困窮する労働者・企業 自治体の対策すすむ
県内の感染者数は1月20日現在4千人を超え、特に昨年11月頃から爆発的に増加しています。人口の多い2政令市や首都圏に近い東部の市町で増加が目立つほか、感染力が高いとされる変異株が確認されたことから県は独自の緊急警報を発令しました。
富士市立中央病院をはじめ病院クラスターも相次いでおり、患者と職員を感染から守り、地域医療を堅持するための対策が求められています。
労働者や企業への影響も深刻です。倒産や休業にともなう雇い止め、働く時間の短縮で収入減など、雇用不安が広がっています。
こうしたなか各自治体では、国の地方創生臨時交付金を活用するなど、コロナ禍で困窮する住民と企業を救うため、職員自ら知恵とアイデアを出し、各団体と連携しながら独自の施策に取り組んでいます。
奮闘する職員を組合が支える
コロナ禍のもとで、自ら感染の危険にさらされながら住民のために奮闘する自治体職員を組合は励まし、支え続けました。
浜松市職では、妊娠中や出産後の女性職員の業務軽減や、感染リスクの高い作業に対して特殊勤務手当の増額、幼稚園・保育園などに感染対策用品の購入補助などを要求し勝ち取りました。
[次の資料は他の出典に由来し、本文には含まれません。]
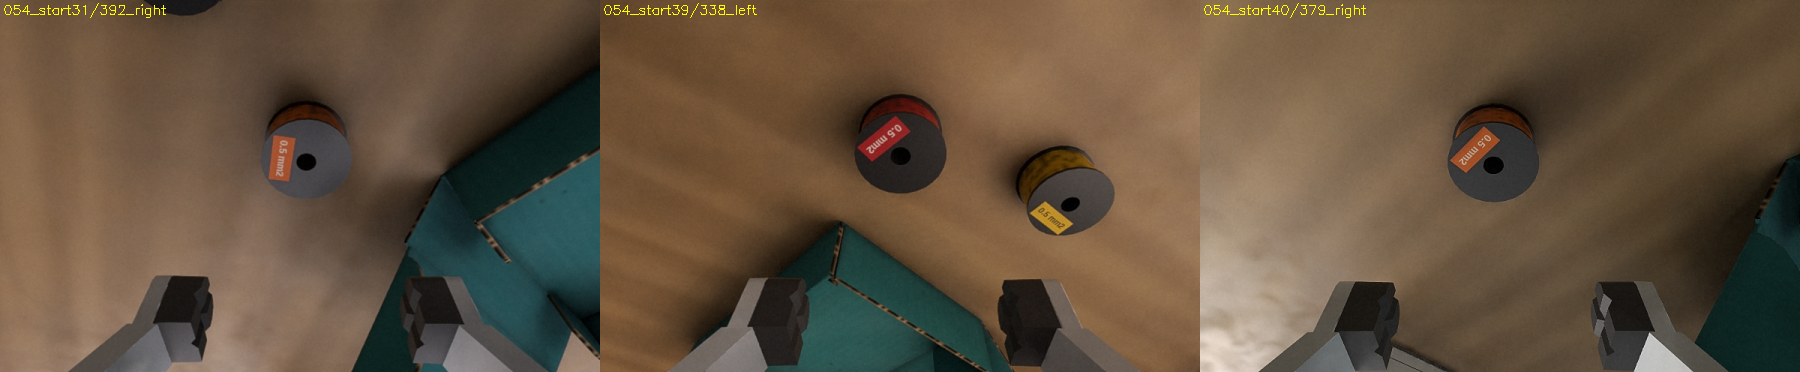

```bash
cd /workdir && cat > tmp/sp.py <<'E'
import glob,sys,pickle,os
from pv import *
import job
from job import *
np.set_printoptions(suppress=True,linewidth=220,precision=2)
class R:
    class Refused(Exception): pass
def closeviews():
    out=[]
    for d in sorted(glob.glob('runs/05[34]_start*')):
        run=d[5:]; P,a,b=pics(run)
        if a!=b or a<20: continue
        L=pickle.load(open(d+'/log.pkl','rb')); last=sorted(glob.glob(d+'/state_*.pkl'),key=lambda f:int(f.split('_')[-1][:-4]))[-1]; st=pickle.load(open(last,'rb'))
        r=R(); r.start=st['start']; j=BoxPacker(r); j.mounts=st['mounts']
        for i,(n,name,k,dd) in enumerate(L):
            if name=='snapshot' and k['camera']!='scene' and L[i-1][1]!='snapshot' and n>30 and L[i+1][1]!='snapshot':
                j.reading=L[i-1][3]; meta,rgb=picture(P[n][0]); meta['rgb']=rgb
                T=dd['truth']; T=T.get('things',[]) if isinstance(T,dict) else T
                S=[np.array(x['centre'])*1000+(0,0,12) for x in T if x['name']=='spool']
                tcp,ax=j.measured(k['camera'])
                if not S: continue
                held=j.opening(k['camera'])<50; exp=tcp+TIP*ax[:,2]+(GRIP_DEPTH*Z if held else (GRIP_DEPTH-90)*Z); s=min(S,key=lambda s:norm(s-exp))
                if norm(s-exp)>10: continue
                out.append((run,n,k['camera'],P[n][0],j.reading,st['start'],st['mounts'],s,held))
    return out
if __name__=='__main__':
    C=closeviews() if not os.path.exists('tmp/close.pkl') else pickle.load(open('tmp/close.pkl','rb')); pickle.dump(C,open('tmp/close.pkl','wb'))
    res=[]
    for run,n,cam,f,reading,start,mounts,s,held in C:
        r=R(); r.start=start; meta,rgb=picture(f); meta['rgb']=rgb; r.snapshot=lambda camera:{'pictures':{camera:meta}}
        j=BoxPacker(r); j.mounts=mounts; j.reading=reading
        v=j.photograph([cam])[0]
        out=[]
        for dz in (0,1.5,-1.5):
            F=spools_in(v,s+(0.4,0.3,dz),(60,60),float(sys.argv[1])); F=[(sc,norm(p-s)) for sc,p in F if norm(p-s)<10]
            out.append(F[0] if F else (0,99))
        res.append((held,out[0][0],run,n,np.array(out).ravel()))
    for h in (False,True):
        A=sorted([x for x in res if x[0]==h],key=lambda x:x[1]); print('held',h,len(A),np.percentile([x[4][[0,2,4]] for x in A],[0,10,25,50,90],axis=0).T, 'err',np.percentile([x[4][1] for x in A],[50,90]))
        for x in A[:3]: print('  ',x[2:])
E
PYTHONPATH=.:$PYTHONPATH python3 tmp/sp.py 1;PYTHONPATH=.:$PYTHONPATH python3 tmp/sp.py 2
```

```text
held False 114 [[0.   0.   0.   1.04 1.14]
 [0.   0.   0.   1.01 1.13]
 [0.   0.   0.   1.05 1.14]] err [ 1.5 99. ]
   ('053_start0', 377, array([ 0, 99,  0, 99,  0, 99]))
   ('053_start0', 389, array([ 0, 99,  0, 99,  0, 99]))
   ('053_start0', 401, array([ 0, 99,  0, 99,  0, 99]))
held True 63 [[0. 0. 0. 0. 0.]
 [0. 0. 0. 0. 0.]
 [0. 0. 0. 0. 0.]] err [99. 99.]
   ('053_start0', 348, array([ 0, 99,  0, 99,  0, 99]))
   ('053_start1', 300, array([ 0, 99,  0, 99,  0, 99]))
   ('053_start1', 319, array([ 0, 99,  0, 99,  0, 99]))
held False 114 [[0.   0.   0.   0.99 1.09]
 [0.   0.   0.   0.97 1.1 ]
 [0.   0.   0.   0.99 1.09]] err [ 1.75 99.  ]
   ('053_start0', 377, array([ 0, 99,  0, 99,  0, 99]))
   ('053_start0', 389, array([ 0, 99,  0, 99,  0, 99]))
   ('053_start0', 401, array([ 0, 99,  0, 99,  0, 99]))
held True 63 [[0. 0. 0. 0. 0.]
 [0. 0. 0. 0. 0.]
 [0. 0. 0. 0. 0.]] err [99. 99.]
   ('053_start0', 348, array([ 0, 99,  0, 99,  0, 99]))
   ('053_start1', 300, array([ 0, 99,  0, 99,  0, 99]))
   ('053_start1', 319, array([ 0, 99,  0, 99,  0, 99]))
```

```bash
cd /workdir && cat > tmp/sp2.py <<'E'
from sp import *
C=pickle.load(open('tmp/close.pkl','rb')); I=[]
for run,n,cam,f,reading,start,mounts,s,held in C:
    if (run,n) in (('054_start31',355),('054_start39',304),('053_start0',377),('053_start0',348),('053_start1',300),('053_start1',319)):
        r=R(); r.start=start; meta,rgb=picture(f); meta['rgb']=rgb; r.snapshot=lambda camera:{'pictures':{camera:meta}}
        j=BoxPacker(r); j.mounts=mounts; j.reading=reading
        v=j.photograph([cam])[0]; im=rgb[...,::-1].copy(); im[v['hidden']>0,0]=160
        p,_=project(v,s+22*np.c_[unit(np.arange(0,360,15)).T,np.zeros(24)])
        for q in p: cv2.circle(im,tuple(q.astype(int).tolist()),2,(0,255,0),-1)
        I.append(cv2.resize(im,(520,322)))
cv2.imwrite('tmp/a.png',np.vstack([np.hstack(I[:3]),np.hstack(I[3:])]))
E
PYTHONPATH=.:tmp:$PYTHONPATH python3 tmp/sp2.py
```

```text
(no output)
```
静岡市労連や伊東市職労連では、感染拡大時の勤務体制変更に対して在宅勤務を要求。下田市職では安全衛生対策や充分な人員確保を臨時・非常勤も正規職員同様に扱うことなど要求しました。
各病院組合では対応職員に各種手当の増額や宿泊施設の無償提供などを要求したほか、職員が感染した場合に個人責任としないよう求めました。
また、20確定闘争ではコロナ禍だからこそ地域経済の改善につながる大幅賃上げ、コロナで必要性が明らかになった自治体の人員体制の抜本改善を要求し、一定の成果を勝ち取りました。
住民共同の運動で希望を切り開こう
今後も新型コロナとのたたかいが続くもとで、住民のいのちと暮らしを守ることのできる公務公共と社会保障の充実、そして人員体制確立、労働条件の改善が急務です。
コロナ禍だからこそ臆することなく、「保健所や病院を増やして、安心して検査や治療が受けられるようにしてほしい」「地域の中小企業や商店街を助けて」「安心して暮らせる賃金がほしい」などの住民の願いと、私たちの要求を実現する運動を展開していきましょう。